Чтобы разобраться в этой терминологии, вспомним, что в квантовой механике элементарные частицы, такие как электроны, протоны и нейтрино, обладают вращательным моментом импульса, то есть ведут себя так, как если бы вращались вокруг своей оси, хотя с классической точки зрения точечная частица не может считаться вращающийся. Теперь рассмотрим направление их движения и предположим на мгновение, что частица подобна волчку, вращающемуся вокруг своей оси. Протяните правую руку и расположите ее так, чтобы отставленный большой палец указывал в направлении движения частицы. Теперь согните остальные пальцы. Если они сгибаются в том же направлении (против часовой стрелки), в каком вращается частица/волчок относительно направления движения, то частицу называют правой. Если вытянуть левую руку и проделать ту же операцию, то левая частица будет вращаться по часовой стрелке, соответствуя движению согнутых пальцев вашей руки.

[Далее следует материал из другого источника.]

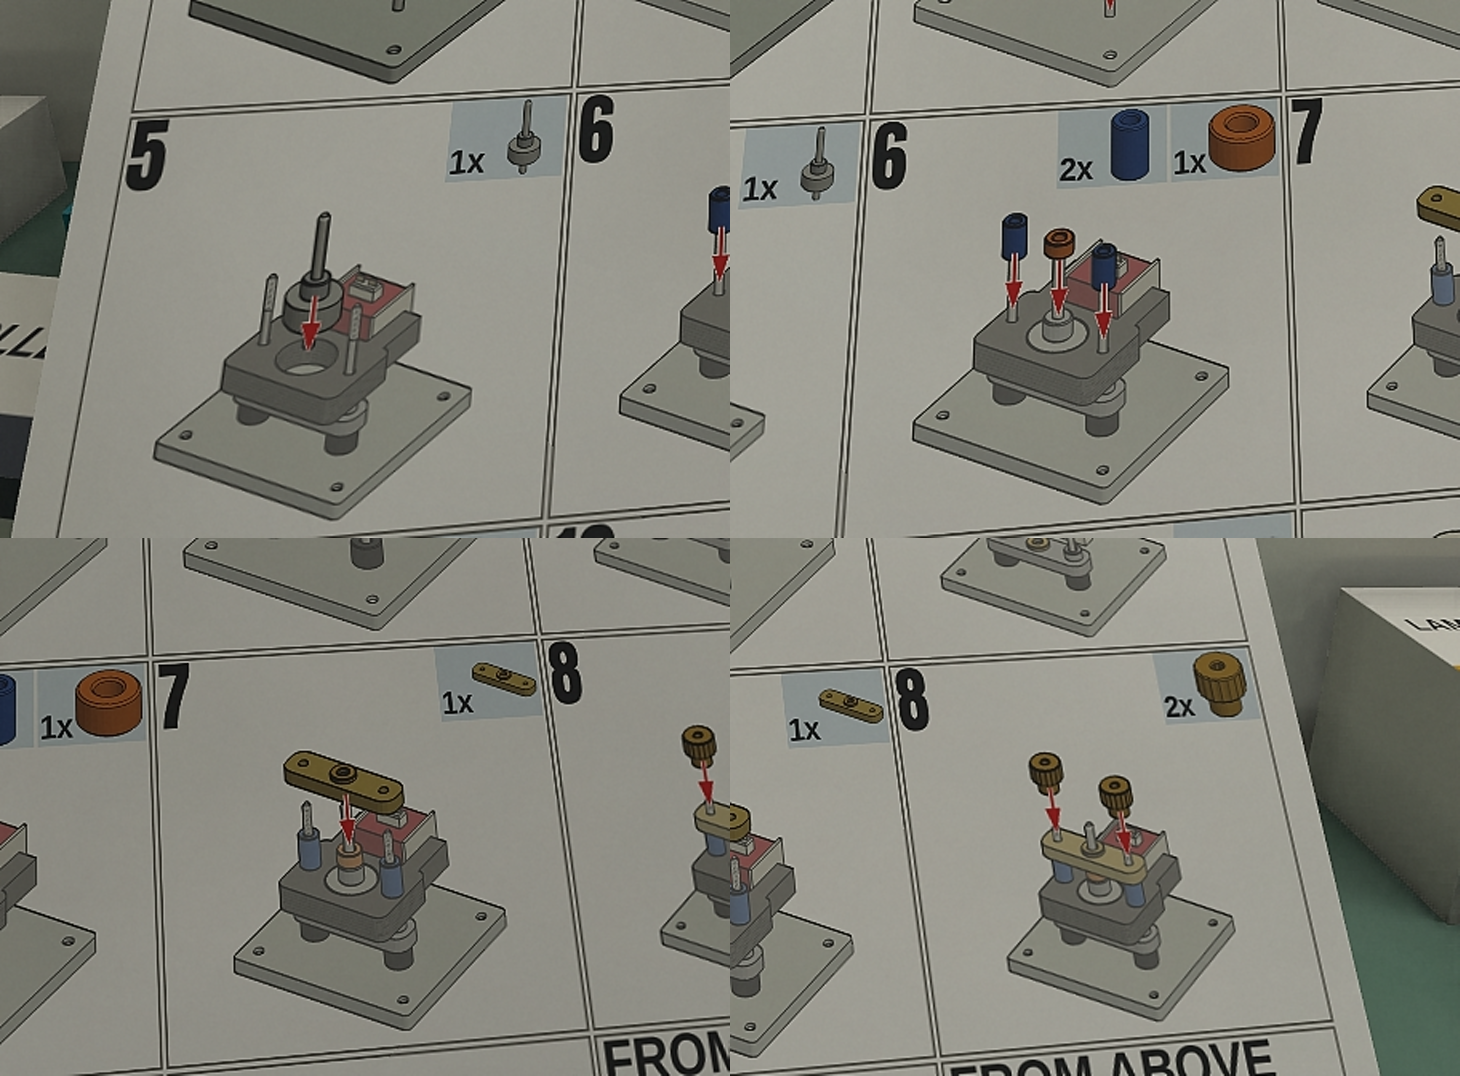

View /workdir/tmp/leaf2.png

Если посмотреть на левую руку в зеркало, она будет выглядеть как правая рука; точно так же, если смотреть в зеркало на вращающуюся в полете стрелу, направление ее движения поменяется, так что если в реальном мире стрела летит прочь от вас, то в зеркале она будет лететь к вам, но направление ее вращения не поменяется. Таким образом, в зеркале левая частица превратится в правую. (Так что, если бы у бедняг в Платоновой пещере было зеркало, они, возможно, не удивлялись бы так сильно тому, что тени стрел меняют направление движения.)

Эта рабочая картинка левой частицы неточна, поскольку, если подумать, то левую частицу можно превратить в правую, просто двигаясь быстрее этой частицы. В системе отсчета, в которой человек покоится и видит, как мимо пролетает частица, она, возможно, будет двигаться влево. Но если вы сядете в ракету, направите ее влево и обгоните частицу, то относительно вас она будет двигаться вправо. В результате получается, что представленное выше описание является точным только для частиц, которые не имеют массы и потому движутся со скоростью света. Ведь если частица движется со скоростью света, ничто не может двигаться так быстро, чтобы ее обогнать. Математически точное определение левости частицы должно принимать во внимание данный эффект, но здесь мы к этому больше обращаться не будем.

Электроны могут вращаться в любом направлении, однако V-A-теория в математической форме утверждает, что лишь движущиеся электроны с левыми токами способны «чувствовать» слабое взаимодействие и участвовать в распаде нейтрона. Правые токи этого взаимодействия не чувствуют.